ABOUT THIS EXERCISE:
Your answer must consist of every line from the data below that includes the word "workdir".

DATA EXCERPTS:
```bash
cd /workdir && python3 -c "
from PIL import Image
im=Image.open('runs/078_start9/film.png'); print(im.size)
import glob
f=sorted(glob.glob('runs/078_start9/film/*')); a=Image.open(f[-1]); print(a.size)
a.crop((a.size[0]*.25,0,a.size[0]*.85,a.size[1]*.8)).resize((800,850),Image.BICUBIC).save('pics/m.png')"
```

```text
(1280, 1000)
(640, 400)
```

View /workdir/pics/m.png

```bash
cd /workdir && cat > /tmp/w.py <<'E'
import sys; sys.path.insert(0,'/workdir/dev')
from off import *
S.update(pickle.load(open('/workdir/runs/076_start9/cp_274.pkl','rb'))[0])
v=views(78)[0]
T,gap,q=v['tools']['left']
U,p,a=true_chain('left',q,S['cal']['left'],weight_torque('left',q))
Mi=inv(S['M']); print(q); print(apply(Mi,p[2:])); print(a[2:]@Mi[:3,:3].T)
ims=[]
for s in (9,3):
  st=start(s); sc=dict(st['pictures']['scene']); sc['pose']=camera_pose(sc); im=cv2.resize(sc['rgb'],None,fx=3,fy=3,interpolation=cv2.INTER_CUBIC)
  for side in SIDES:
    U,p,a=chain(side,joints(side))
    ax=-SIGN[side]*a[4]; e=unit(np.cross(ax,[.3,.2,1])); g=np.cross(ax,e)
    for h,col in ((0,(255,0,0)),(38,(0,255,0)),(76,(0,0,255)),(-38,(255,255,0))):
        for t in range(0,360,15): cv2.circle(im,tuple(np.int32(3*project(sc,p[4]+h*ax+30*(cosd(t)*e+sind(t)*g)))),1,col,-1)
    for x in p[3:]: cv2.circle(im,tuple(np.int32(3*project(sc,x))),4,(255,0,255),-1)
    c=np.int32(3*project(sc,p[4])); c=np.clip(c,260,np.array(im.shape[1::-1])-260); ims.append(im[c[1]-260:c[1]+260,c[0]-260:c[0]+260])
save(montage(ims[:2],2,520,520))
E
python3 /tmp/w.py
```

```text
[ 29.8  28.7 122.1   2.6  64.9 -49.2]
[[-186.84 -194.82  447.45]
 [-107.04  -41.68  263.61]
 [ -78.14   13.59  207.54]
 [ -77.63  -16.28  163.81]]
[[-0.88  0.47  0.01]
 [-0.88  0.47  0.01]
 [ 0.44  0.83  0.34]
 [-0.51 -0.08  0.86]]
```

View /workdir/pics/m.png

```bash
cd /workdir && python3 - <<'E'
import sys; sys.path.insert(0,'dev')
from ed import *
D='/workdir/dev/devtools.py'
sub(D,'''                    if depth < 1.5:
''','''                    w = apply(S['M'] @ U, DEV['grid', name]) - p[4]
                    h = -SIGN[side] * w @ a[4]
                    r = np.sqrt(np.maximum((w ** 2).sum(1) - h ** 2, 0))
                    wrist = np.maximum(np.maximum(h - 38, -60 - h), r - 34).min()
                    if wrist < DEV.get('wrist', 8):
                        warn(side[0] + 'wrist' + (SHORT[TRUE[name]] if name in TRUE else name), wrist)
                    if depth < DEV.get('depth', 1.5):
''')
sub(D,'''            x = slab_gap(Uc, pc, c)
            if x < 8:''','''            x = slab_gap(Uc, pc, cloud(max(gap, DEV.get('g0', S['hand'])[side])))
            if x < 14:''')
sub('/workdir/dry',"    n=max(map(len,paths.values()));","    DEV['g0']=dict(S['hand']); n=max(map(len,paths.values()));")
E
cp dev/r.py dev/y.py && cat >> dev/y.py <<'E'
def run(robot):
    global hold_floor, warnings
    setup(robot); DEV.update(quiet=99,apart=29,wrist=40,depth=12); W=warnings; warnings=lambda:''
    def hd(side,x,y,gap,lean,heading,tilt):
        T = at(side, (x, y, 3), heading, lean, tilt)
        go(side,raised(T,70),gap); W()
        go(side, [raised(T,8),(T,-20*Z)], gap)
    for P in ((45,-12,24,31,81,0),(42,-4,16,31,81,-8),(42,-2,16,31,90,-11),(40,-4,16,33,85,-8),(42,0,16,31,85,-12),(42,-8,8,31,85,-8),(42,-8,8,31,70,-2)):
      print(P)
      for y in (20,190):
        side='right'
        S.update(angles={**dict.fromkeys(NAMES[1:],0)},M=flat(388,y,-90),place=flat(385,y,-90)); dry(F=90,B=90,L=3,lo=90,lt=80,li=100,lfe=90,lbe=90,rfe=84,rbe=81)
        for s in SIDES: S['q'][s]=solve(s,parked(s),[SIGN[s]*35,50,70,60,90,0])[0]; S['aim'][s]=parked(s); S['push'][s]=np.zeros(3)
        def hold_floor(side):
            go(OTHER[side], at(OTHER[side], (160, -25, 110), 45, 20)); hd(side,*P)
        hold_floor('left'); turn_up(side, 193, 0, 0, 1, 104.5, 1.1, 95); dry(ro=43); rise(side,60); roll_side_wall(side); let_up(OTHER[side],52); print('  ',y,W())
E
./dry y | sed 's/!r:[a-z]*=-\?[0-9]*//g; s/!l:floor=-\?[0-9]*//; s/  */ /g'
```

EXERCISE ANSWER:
cd /workdir && python3 -c "
View /workdir/pics/m.png
cd /workdir && cat > /tmp/w.py <<'E'
import sys; sys.path.insert(0,'/workdir/dev')
S.update(pickle.load(open('/workdir/runs/076_start9/cp_274.pkl','rb'))[0])
View /workdir/pics/m.png
cd /workdir && python3 - <<'E'
D='/workdir/dev/devtools.py'
sub('/workdir/dry',"    n=max(map(len,paths.values()));","    DEV['g0']=dict(S['hand']); n=max(map(len,paths.values()));")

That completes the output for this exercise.